1999 Saab 9-5 Rear brake pad replacement procedure: ("Early type", apparently)
  1. Decide if you want to do the left or right side first.
  2. Locate the _wheel_ on that side of the car. These are usually located along the sides, towards the back, and can be recognized by the black rubber _tire_ (tyre) which will be the part of the car touching the ground.
  3. Remove the wheel by first slightly loosening the wheel bolts, jacking up the car, and removing the wheel bolts and wheel fully.
  4. Using a 1/8" punch or equivalent tool, and a hammer or equivalent tool, (I do not suggest using any part of your body as "equivalent", metal is probably indicated although a rock can suffice for a hammer in a pinch), drift out the two pins which go through the two sides of the caliper and the slotted holes in each of the brake pads. The pins push from the out-board side of the car in towards the centerline, which is convenient unless you happen to be 1.5 feet (~0.5 meters) tall.
  5. Remove the flat/bent steel spring which removing the above pins allows you to do. Pay attention to the orientation so you can pretend you'll remember long enough to put it back in (when really, you'll end up looking at the other side to double-check anyway).
  6. Using a wide prybar or equivalent tool, push the pads back into the calipers far enough to withdraw the pads from the caliper. Press the pistons further in once the pads are out (I was able to use my thumbs for this).
  7. Using the supplied (If you bought the Saab OEM pads) moly-kote grease, spread it as directed in the diagram on the back of the pads. It is not advised to put it on the front of the pads unless you want to not be able to stop very well.
  8. Put the new pads back in where the old pads were, only bigger.
  9. Figure out how that darned spring clip thingy goes in & grow a third hand to hold it in place while you put in the first pin.
  10. Drive each pin in from the back (pointy-ish end towards the outside of the car). Get everything aligned by hand, and drive it home with light taps from a hammer. Don't miss the pins - lots of important stuff is right in that neighborhood. (Accruacy counts!)
  11. Put the road wheel back on, loosely tightening the bolts.
  12. Lower the car onto the wheel.

  1. Tighten the wheel bolts.

  2. Repeat steps 1 through 13 on the other side of the car.

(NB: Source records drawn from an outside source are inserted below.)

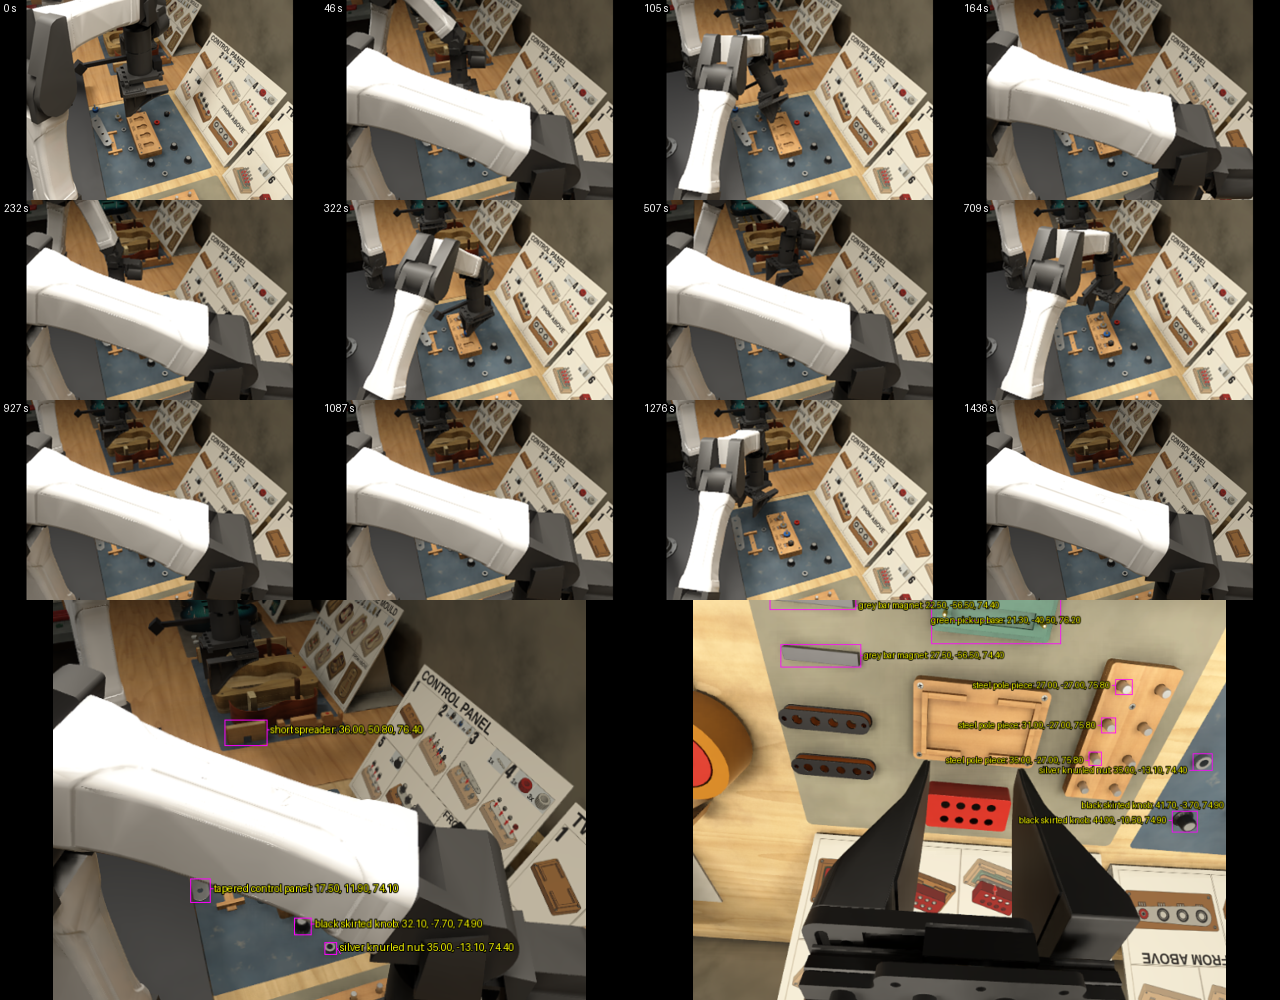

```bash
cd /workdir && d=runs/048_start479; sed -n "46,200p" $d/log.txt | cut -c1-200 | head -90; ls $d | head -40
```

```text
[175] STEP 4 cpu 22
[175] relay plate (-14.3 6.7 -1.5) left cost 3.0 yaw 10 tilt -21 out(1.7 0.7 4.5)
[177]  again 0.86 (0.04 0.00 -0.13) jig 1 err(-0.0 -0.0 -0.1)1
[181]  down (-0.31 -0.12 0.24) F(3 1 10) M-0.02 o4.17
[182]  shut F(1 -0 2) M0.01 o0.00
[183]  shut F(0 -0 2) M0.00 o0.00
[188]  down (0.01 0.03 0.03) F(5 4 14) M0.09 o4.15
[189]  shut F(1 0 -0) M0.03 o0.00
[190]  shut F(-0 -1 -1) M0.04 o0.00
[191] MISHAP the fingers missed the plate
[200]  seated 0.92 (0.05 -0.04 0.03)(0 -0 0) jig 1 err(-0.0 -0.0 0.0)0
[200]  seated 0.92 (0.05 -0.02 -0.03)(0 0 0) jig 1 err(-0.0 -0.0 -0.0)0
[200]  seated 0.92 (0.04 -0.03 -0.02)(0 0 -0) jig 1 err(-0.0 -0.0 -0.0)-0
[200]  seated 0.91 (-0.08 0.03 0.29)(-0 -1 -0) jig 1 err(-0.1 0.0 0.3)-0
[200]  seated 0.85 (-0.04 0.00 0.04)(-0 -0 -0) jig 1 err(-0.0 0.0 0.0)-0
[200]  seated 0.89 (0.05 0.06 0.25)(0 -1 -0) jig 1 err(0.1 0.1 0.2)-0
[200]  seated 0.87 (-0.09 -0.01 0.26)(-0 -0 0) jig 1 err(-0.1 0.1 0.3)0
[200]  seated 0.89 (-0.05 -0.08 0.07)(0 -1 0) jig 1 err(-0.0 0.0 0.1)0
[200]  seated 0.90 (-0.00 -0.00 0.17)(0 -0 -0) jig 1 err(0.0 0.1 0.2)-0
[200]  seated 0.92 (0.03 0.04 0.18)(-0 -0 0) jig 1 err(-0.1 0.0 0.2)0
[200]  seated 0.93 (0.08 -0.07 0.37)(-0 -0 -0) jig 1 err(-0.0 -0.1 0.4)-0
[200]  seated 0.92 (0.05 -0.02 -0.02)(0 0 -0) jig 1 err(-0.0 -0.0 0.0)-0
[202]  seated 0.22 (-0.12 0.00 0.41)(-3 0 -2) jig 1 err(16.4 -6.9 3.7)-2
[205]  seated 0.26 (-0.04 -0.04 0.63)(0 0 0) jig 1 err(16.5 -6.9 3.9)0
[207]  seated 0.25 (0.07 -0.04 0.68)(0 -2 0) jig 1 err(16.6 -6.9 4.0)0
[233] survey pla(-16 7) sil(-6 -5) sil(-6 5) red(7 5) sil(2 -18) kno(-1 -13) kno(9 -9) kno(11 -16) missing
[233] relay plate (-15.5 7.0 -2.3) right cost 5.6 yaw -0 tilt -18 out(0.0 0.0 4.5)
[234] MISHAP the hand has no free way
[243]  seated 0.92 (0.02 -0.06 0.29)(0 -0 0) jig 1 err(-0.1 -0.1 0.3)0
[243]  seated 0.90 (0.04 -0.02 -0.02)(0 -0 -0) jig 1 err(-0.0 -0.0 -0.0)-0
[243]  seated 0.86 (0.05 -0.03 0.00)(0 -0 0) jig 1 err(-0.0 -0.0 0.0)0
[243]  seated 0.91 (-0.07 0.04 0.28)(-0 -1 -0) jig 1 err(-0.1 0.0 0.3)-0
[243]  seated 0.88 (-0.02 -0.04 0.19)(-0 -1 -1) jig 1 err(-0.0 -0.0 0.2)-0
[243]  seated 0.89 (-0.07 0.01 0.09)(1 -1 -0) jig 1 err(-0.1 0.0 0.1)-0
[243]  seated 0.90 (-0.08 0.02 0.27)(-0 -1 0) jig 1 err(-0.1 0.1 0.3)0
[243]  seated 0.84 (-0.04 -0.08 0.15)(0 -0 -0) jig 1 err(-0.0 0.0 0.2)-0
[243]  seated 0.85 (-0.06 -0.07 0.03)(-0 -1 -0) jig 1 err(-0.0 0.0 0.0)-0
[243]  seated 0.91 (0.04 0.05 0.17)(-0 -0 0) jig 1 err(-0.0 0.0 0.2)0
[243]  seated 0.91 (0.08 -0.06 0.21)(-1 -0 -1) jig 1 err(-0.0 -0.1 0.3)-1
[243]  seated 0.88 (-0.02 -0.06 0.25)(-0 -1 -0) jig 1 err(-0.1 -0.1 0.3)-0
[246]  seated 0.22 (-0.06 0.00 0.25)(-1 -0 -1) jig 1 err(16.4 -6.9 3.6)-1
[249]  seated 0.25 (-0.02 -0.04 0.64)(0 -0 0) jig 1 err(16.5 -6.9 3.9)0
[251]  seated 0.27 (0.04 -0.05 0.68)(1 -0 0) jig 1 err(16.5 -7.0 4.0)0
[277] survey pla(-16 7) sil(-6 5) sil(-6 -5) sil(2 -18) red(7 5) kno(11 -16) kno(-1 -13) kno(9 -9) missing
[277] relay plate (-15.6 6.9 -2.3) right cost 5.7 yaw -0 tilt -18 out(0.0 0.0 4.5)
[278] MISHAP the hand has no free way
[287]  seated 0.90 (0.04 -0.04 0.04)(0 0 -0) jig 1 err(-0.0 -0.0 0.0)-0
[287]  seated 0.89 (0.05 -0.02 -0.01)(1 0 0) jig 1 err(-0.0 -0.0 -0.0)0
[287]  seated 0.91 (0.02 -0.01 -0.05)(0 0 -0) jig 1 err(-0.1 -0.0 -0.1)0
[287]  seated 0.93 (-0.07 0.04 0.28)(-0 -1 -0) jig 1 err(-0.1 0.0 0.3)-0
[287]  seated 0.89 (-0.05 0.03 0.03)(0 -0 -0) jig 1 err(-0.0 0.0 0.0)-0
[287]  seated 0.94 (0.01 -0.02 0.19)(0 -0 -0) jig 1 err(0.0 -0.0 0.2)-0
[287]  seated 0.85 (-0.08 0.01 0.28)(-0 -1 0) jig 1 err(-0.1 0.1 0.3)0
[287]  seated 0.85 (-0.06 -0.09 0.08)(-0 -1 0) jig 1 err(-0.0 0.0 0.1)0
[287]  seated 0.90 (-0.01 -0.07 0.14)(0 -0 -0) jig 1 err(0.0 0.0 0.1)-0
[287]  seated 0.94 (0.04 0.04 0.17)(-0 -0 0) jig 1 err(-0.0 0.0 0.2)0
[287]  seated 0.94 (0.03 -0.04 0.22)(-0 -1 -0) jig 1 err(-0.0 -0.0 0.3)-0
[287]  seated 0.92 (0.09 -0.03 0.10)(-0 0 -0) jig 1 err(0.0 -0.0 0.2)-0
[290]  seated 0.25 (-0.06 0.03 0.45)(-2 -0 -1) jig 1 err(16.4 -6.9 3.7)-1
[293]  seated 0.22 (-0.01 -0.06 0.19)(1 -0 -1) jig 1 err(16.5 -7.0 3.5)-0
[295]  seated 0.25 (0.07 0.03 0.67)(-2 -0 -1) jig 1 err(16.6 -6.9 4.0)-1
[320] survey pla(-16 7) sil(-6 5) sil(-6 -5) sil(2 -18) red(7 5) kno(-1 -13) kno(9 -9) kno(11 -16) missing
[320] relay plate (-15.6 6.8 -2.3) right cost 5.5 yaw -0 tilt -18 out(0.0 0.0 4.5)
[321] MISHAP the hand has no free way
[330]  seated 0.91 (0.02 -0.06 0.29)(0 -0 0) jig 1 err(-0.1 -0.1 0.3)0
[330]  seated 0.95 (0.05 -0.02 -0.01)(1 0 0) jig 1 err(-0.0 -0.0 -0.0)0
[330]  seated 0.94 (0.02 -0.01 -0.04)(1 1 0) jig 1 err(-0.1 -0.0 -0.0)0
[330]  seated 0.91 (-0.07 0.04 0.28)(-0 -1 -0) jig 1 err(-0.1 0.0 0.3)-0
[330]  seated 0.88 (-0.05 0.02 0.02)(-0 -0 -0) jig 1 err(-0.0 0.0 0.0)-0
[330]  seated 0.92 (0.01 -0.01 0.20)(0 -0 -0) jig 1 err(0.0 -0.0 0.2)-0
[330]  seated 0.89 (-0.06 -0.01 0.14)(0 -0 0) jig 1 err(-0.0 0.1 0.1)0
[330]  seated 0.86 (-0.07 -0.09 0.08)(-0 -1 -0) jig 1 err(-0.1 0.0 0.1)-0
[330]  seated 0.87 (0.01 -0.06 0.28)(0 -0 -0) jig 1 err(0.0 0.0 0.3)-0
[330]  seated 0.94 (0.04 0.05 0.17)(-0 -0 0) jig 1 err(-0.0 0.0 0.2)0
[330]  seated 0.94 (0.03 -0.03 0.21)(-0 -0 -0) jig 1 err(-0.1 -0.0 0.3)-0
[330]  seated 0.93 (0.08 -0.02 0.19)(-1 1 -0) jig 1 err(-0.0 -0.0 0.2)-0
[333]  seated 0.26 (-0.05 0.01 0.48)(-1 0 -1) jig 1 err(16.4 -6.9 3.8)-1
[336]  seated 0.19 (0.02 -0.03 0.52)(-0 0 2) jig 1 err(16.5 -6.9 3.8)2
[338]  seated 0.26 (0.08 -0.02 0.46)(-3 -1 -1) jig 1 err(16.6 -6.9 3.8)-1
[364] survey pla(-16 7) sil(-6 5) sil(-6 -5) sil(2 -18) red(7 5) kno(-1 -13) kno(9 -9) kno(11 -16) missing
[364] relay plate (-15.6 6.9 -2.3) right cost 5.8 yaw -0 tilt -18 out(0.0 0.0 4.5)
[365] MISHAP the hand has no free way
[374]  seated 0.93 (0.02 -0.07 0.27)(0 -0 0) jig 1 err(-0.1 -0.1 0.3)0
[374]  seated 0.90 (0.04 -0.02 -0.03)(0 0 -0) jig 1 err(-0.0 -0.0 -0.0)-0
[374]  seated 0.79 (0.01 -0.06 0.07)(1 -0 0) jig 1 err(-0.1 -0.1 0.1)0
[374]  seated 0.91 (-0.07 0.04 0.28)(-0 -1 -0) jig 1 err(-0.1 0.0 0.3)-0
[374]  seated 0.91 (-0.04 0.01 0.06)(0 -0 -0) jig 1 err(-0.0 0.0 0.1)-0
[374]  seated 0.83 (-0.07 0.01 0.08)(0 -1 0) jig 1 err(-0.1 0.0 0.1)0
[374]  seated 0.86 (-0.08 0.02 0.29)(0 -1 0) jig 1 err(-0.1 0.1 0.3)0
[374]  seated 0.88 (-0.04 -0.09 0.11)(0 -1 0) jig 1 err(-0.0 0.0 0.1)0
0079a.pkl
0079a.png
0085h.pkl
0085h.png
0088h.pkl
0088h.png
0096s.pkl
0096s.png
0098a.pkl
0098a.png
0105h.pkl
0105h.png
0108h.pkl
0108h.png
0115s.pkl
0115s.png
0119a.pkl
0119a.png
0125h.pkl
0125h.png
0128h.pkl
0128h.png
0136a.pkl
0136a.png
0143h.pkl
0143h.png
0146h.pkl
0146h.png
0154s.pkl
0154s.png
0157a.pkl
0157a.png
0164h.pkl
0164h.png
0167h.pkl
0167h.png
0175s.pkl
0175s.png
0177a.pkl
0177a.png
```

Comments on this procedure are welcome; I don't mind if it ends up on someone's website somewhere as long as I get the blame for it.

Dave Hinz

Reply to
Dave Hinz

All makes perfect sense to me. Infact sounds exactley like changing them on a C900, including the bit about not hitting any of the other important stuff down there.

Reply to
MeatballTurbo

Actually, it's considerably easier as there is no need to remove the caliper from the axle. 10 minute job for the second side I did.

Dave

Reply to
Dave Hinz

I didn't need to remove the Caliper on my C900 either. Followed the Haynes and it was almost to the letter how you described it, including the bit about levering enough space to get the pads out, then pushing the pistons after.

Reply to
MeatballTurbo

Shouldn't you use a big c-clamp to move the calipers back? That's what I always do. The idea of levering on them makes me uneasy...

-Fred W

Reply to
Fred W.

On my '88 900 Turbo, there was the 9mm allen wrench procedre to back off the pistons, rather than the "push it back in" method. So, the 9-5's rear brakes were a pleasant surprise, and I tried to overcomplicate it at first of course.

Dave Hinz

Reply to
Dave Hinz

Mines an '85 Early T16.

Front handbrake jobby.

Reply to
MeatballTurbo

I tend to put the backing plate back in and lever against that rather than directley against the piston face.